Money can make life nicer in many non-material ways

Here are some ways to make life very nice using money, beyond material pleasures.

  1. Get protection from the unexpected. Cash reserves can be a lifesaver between jobs or when your business is hurt due to economic declines. They also help in case of an expensive repair or healthcare expense.
  2. Free up time for retirement. If you are able to save and invest your money responsibly, you can grow it at a high rate over the years, getting an unbelievable reward for delaying your gratification. For a hypothetical example, if you manage to save $200,000 by age 35, and keep that amount for retirement at age 75 in a globally diversified stock investment generating 9% per year (a rate that was surpassed using investments of globally diversified stock portfolios), you get rewarded with growth to $6.3M, or $2.1M after discounting the amount by annual inflation of 3%. This amount, along with social security, and can provide income to cover all of your expenses forever.
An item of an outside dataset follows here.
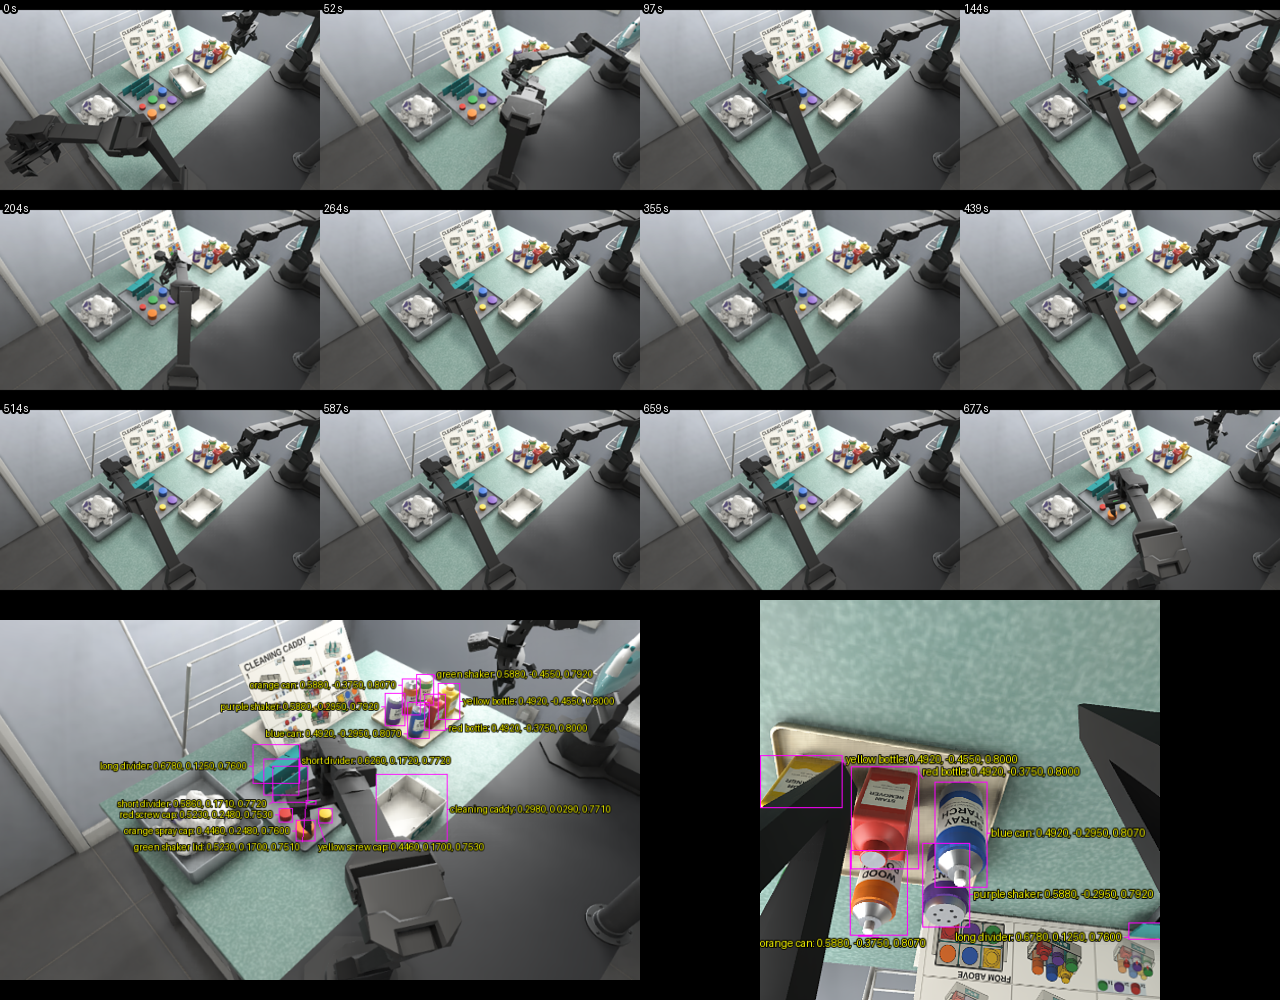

At that point, you can use your time for whatever makes you happiest.
  3. Free up time gradually during life. Retirement doesn’t have to be a transition from working full time to not working at all. Once you accumulate substantial savings, you can work less and start depending on small & sustainable withdrawals from your investments. For example, if your portfolio allows for sustainable 4% withdrawals, you can start living off of, say 2%-3%, leaving some cushion for unexpected expenses + allowing the money to keep growing for the day you would want or need to work even less or stop working completely.
  4. Choose the job you enjoy most. The more money you have, the less you depend on work to cover your ongoing expenses, and the more freedom you have to choose the job you like, even if it provides a lower pay.
  5. Strengthen family connections. If you work less, or at a job you like more, you can become a more pleasant and balanced person that has more tolerance and time for family life. This can lead to an improved marriage, and a better connection with your children, parents and friends.
  6. Show appreciation. When you pay someone for a product or a service, you can feel good about showing appreciation for what they do.
  7. Do less of what you don’t like to do. Many chores in life can be outsourced for a fee. The more money you have, the more of these chores you can pay others to do. Examples include: cleaning, gardening, cooking, doing laundry, preparing taxes, and doing simple home repairs.
  8. Simplify shopping. The more money you have, the nicer you can make your shopping experience. You can seek the exact products you want, as opposed to focusing on the cheapest ones, making the decision process quicker and more enjoyable. In addition, you can hire professionals you appreciate most, as opposed to the cheapest ones.

Summary

Money makes life easier, and provides security, flexibility and freedom. By deferring most material purchases until after security, flexibility and freedom are achieved, you can turn your wealth into enormous happiness.